Estalidos diastólicos : 
• Os estalidos diastólicos podem ocorrer nas estenoses das valvas mitral e tricúspide. 
> Estalido de abertura mitral: a abertura da valva mitral ocorre após o período de 
relaxamento isovolumétrico, no inicio da diástole e não determina qualquer ruído se a 
valva estiver normal. No entanto, na estenose mitral, em decorrência das modificações 
anatômicas e pressões, a abertura mitral passa a provocar um ruído seco, agudo e de 
curta duração, costuma ser intenso e pode ser palpável. Audível mais falcilmente em 
decúbito lateral esquerdo, na área mitral e na borda esternal esquerda, nos 3º e 4º 
espaço intercostais. 
OBS! Não devemos confundir o estalido com o desdobramento da 2º bulha (a 
diferença é que o desdobramento é audível na área pulmonar e o estalido ocorre no 3º 
e 4º espaço intercostal da esquerda e o estalido é mais agudo e mais seco) e 3º bulha 
(a 3a bulha, mais audível na ponta do coração, não é auscultada com facilidade em 
outras regiões do precórdio, enquanto o estalido é em todo o precórdio). 
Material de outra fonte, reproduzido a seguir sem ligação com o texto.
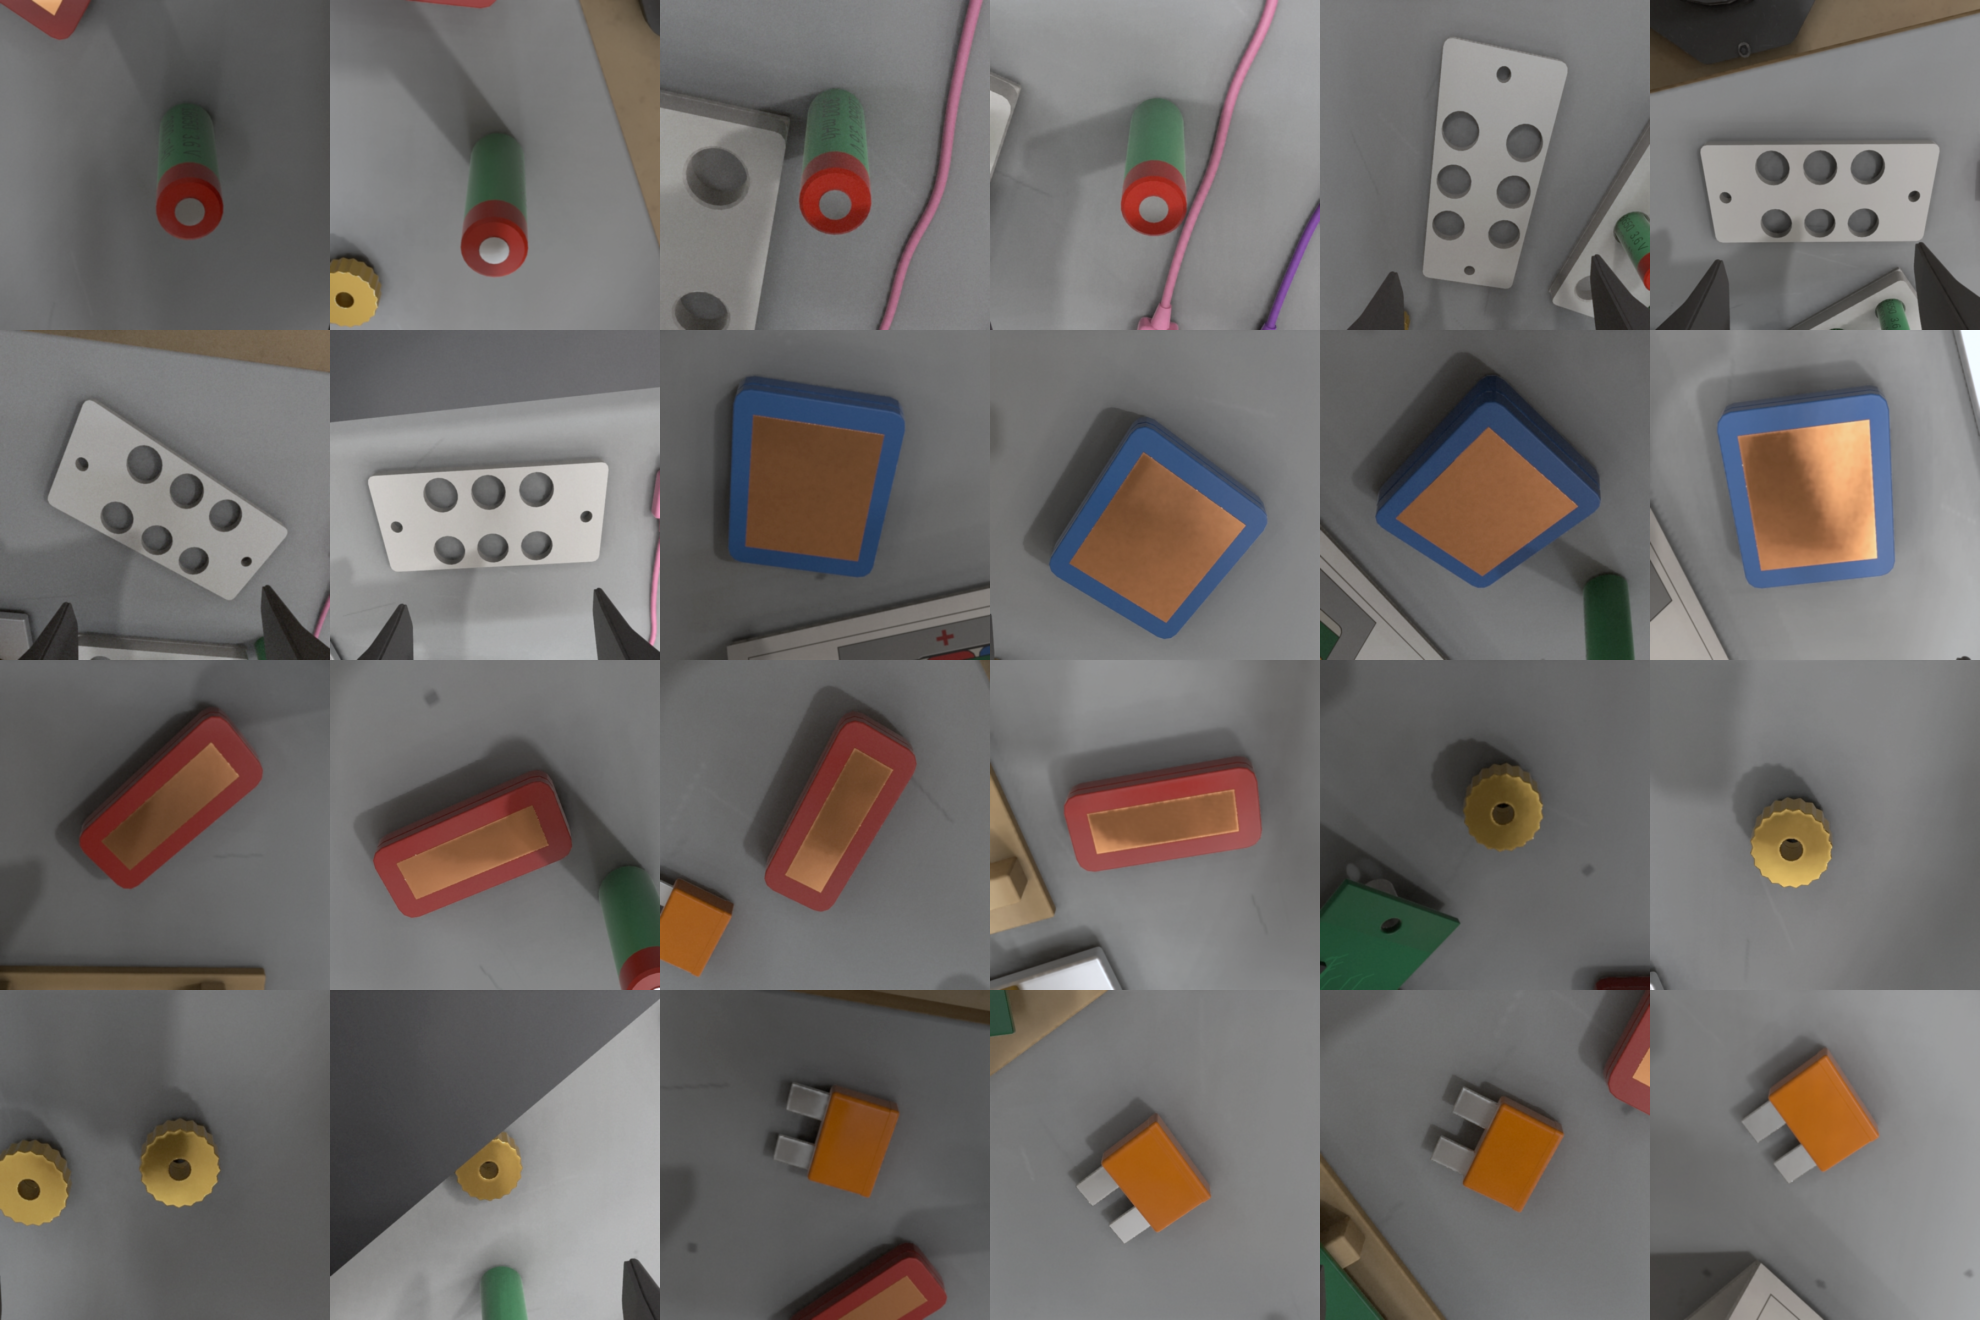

> Estalidos de abertura tricúspide: mais audível na borda esternal esquerda do que na 
direita, com características estetacústicas igual a do estalido mitral. 
 
Estalidos protossistólicos (pulmonar e aórtico) : 
> São também chamados de ruídos de ejeção, pois são causados por indicarem súbita 
ejeção de sangue nos vasos da base, sendo sua origem vascular causada pela vibração 
das paredes dos vasos. 
> Ruídos de alta frequência, agudos e intensos, produzidos na artéria pulmonar e 
aorta. 
> Lugares audíveis: estalido protossistólico pulmonar é característico da área 
pulmonar e na borda esternal esquerda. O estalido protossistólico aórtico é 
característico do 4º espaço intercostal esquerdo junto a borda estenal até a mitral 
(ictus cordis). 
 
Estalido mesossistólico e telessistólico 
> O surgimento de ruído entre a 1º e a 2º bulha cardíaca,no intervalo sistólico, 
também é denominado de clique sistólico. 
> Sua identificação é feita pelas suas características estetacústicas: é um ruído de alta 
frequência, seco, agudo, situado no meio ou no fim da sístole, cuja intensidade varia 
nitidamente durante os movimentos respiratórios e com as mudanças de posição. É 
audível nas áreas mitral ou tricúspide.